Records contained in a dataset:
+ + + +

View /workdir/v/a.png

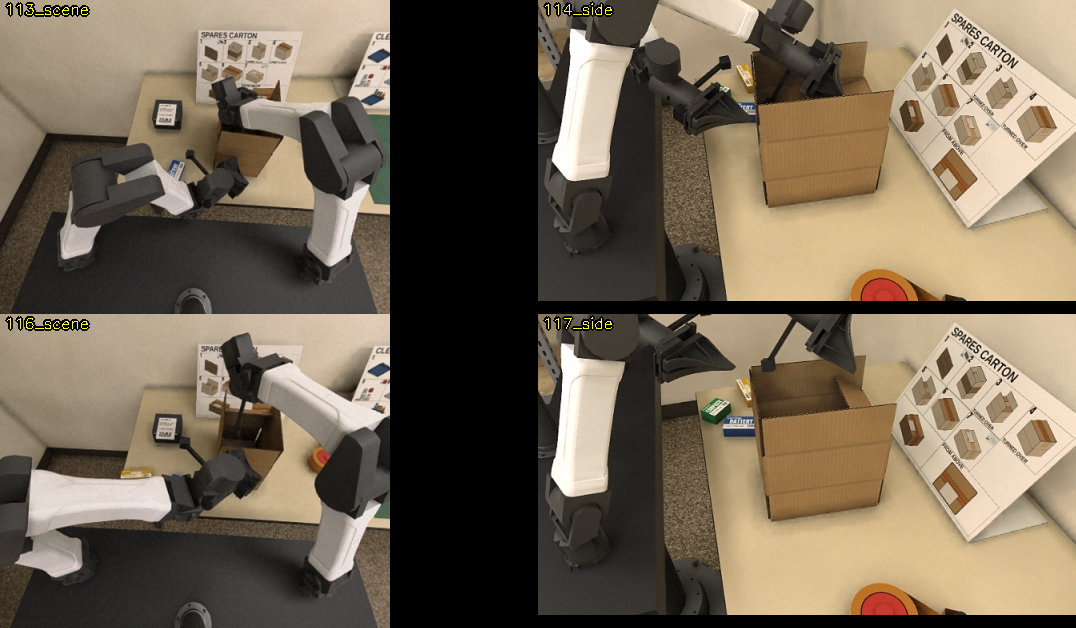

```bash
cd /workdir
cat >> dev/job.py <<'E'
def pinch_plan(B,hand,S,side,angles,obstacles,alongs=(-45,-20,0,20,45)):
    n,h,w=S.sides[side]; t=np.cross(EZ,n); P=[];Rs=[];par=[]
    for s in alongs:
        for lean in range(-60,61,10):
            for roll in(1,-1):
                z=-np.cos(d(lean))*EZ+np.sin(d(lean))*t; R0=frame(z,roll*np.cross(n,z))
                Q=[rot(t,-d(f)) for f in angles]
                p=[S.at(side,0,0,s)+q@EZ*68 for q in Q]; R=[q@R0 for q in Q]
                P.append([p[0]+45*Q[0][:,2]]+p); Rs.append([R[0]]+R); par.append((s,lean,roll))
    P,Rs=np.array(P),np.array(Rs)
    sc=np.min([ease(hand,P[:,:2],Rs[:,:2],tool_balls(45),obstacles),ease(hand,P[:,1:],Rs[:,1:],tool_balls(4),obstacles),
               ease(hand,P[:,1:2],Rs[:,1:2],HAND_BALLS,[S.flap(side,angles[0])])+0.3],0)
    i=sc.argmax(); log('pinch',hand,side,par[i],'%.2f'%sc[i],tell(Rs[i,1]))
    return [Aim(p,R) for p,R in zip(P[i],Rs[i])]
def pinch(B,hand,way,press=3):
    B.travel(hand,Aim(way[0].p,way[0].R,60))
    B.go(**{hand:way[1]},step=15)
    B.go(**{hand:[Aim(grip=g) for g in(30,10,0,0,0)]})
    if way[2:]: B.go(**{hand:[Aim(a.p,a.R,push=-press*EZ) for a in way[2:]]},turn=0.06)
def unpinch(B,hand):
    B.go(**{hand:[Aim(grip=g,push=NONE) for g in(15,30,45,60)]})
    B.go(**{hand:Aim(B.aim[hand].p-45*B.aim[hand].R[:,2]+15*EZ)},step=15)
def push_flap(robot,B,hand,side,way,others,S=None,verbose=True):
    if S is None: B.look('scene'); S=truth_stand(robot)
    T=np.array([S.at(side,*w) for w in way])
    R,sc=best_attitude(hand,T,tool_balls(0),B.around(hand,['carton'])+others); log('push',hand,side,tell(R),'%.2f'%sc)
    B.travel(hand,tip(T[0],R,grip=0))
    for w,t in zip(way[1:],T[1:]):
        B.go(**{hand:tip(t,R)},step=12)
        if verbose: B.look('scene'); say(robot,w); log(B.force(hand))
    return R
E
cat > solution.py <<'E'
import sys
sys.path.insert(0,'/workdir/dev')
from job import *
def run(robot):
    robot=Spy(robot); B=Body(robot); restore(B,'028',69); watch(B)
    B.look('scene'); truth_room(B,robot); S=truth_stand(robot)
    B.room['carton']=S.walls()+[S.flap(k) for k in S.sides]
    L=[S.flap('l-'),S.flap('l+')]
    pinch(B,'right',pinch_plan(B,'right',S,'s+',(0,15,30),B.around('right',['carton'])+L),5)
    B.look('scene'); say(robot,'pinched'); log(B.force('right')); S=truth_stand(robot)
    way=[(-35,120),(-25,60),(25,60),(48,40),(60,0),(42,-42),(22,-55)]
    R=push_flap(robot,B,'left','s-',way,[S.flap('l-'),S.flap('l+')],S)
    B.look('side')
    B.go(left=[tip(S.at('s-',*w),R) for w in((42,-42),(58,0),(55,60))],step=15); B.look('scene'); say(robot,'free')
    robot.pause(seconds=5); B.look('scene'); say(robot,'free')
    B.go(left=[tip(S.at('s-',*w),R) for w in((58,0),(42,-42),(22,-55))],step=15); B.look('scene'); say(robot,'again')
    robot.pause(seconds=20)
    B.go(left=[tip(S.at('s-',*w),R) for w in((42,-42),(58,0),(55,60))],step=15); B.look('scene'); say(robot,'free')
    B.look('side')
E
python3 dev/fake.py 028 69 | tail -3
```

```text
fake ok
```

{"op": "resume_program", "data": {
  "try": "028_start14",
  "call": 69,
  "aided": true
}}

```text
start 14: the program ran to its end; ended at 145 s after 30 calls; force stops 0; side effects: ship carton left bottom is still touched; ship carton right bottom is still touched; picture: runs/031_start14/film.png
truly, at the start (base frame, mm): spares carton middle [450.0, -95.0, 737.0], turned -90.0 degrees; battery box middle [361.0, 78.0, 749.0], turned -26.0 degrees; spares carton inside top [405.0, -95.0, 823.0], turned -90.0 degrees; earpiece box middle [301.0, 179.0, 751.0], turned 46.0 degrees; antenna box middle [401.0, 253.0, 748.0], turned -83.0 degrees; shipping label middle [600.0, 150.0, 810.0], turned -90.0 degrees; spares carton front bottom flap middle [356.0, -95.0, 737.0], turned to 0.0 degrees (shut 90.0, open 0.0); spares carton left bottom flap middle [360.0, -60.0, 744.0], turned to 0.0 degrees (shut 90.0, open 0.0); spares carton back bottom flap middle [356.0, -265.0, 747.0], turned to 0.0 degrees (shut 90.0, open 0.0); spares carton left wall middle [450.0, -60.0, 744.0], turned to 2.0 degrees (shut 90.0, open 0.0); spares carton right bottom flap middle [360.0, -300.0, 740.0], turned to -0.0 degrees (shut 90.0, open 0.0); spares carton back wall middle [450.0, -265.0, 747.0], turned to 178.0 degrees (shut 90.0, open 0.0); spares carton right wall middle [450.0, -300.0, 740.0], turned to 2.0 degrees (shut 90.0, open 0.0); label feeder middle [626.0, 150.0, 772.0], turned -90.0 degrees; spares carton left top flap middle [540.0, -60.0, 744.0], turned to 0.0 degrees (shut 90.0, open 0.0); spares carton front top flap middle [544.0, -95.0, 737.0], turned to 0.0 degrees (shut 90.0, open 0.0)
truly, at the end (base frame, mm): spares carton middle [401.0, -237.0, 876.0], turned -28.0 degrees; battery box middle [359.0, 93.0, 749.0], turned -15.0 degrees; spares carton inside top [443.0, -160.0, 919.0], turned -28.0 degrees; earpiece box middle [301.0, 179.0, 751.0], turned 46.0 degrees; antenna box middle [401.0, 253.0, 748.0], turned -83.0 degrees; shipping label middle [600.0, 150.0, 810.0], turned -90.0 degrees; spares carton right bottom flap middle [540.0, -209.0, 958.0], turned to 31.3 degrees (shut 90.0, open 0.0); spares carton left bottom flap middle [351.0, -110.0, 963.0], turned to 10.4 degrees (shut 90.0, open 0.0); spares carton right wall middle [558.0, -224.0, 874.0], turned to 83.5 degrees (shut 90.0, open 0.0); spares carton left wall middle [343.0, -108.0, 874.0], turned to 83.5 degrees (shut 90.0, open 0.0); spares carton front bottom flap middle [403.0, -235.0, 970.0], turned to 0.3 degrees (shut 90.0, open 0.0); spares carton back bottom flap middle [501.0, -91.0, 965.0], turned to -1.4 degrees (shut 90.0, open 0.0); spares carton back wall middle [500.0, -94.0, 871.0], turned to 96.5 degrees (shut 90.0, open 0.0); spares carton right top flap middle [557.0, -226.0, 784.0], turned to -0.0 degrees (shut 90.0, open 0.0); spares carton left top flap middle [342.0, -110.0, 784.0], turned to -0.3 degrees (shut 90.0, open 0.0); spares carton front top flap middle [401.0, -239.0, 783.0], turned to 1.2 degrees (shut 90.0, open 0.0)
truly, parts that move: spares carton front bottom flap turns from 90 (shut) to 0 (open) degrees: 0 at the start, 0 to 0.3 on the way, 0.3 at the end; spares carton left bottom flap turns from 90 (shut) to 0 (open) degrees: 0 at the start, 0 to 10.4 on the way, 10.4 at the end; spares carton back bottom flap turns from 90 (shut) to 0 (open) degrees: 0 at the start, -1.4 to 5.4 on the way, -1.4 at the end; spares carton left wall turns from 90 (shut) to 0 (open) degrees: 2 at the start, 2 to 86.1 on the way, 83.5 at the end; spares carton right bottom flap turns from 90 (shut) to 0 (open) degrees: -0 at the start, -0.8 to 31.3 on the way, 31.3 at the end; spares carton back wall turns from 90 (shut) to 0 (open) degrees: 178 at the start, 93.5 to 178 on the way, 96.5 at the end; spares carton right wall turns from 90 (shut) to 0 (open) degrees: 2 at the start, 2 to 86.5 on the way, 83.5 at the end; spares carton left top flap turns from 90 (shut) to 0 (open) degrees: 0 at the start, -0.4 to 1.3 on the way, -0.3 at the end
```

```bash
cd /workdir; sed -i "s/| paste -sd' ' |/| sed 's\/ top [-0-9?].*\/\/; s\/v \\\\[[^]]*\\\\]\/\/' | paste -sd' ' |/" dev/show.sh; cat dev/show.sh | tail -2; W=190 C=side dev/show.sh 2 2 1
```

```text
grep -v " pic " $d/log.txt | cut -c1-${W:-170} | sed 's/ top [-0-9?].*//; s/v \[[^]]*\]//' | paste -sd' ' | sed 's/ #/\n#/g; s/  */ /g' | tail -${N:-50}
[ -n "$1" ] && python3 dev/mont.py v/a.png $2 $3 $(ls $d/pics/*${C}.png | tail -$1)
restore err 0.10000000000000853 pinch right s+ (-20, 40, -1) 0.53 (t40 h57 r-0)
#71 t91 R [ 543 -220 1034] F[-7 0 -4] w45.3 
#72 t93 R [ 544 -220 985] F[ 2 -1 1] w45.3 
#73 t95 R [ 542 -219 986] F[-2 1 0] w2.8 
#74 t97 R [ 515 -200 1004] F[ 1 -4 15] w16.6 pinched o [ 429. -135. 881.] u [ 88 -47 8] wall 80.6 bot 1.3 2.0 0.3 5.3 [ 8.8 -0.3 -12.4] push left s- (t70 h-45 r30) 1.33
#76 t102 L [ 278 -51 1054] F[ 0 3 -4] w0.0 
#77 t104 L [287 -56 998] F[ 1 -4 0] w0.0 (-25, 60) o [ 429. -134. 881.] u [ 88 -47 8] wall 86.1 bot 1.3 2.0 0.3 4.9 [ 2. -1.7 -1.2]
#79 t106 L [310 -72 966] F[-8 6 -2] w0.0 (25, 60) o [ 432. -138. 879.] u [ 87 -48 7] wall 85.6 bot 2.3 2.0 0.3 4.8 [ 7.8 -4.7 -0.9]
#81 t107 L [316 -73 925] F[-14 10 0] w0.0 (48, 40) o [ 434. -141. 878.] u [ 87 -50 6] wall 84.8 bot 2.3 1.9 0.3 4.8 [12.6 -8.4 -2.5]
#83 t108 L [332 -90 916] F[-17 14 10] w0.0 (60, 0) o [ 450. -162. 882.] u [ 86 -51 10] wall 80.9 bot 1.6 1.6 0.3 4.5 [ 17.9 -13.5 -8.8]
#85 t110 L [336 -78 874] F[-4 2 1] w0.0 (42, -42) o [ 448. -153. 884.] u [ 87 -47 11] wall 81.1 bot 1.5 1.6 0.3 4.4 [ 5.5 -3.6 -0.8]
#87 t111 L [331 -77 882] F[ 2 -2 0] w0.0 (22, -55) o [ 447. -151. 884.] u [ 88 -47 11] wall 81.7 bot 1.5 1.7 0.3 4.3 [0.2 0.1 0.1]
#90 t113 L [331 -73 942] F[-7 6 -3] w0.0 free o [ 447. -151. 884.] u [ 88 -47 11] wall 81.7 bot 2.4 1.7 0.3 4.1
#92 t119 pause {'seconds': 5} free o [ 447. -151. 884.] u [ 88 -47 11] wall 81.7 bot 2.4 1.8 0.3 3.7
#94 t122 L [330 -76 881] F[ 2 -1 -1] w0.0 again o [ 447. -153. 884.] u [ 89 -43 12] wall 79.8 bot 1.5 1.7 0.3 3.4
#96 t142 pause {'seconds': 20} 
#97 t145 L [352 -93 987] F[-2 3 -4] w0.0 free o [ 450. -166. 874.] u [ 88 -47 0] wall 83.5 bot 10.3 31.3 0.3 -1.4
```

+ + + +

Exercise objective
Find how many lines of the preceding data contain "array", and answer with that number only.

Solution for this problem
2